A second concern is one of efficiency. Properties take simple and fast field accesses and replace them with function calls. Luckily, it's fairly easy for a JIT compiler to recognize simple properties and generate code that is the equivalent of using a public field so there's no loss of efficiency in using properties.

Properties allow a user to use something that looks like a field. It's also useful for some components to be treated as if they are arrays. For example, it might be reasonable to treat an Employees class as if it is an array of Employee objects.
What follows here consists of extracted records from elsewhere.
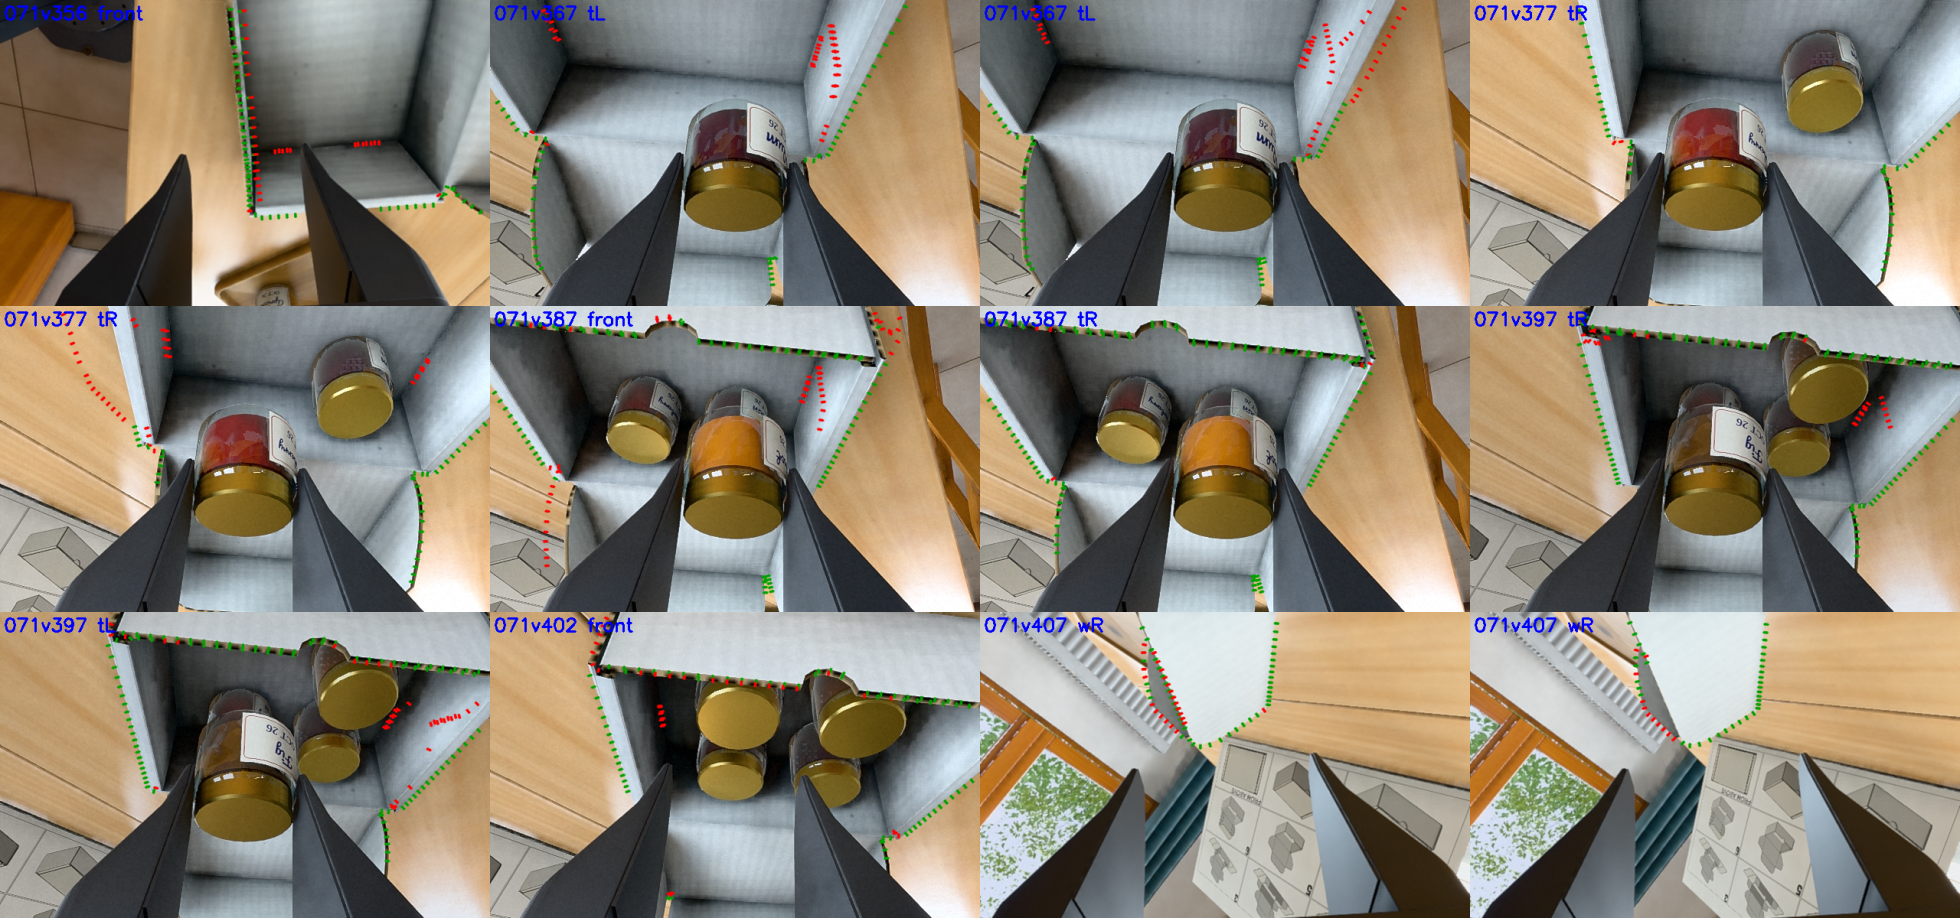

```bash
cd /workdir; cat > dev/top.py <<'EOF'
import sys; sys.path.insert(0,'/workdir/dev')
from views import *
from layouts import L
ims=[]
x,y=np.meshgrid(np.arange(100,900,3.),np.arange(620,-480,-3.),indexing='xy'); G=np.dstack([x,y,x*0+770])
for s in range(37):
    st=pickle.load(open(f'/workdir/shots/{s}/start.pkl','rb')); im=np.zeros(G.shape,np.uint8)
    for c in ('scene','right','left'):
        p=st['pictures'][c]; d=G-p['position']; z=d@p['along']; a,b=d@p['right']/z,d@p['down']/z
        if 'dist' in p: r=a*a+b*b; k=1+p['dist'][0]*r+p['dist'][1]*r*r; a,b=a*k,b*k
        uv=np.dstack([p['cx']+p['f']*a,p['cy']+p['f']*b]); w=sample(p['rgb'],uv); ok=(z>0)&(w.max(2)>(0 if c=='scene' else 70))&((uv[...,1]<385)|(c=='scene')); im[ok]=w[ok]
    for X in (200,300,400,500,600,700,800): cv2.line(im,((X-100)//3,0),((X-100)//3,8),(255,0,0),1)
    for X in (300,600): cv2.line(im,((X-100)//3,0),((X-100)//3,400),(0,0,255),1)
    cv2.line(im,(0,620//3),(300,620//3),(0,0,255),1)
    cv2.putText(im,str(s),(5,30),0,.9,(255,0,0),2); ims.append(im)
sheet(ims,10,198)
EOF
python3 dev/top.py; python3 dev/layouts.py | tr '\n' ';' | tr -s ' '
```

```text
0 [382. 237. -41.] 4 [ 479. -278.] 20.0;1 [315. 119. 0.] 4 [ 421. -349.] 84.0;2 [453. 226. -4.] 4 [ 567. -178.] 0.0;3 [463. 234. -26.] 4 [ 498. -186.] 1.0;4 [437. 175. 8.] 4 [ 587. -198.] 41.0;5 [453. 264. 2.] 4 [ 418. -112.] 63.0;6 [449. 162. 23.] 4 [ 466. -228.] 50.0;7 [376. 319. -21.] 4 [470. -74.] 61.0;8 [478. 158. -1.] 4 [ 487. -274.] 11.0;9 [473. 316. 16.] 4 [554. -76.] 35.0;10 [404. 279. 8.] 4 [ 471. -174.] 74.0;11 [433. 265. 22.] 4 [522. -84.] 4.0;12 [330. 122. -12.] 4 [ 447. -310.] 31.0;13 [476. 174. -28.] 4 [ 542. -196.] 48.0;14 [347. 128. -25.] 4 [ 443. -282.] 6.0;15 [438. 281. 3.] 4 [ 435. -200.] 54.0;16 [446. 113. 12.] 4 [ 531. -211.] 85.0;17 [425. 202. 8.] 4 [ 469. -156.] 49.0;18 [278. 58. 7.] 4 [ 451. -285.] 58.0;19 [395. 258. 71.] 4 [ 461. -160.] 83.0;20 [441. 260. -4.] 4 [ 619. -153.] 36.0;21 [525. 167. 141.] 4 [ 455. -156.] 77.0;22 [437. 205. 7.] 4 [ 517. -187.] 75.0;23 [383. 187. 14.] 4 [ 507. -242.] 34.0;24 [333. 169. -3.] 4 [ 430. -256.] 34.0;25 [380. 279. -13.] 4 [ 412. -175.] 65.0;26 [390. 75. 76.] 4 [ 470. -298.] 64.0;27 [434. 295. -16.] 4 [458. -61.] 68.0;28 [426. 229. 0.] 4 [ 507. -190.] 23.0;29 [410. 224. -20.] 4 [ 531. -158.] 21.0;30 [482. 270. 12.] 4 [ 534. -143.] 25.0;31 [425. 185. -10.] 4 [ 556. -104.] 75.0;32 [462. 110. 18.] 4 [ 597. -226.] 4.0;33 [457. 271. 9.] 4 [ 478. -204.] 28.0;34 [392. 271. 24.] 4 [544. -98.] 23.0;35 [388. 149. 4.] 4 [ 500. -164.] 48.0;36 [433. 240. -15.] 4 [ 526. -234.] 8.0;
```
C# supports indexers to provide this functionality, which are like properties with an additional index parameter:

class Employees { Employee[] employees; public Employee this[int index] { get { return employees[index]; } set { employees[index] = value; } } // other stuff here... }

The user can now write code like:

Employee current = employees[i];

Indexers can be overloaded to support indexing on multiple types (int and string, for example), and can also be multi-dimensional.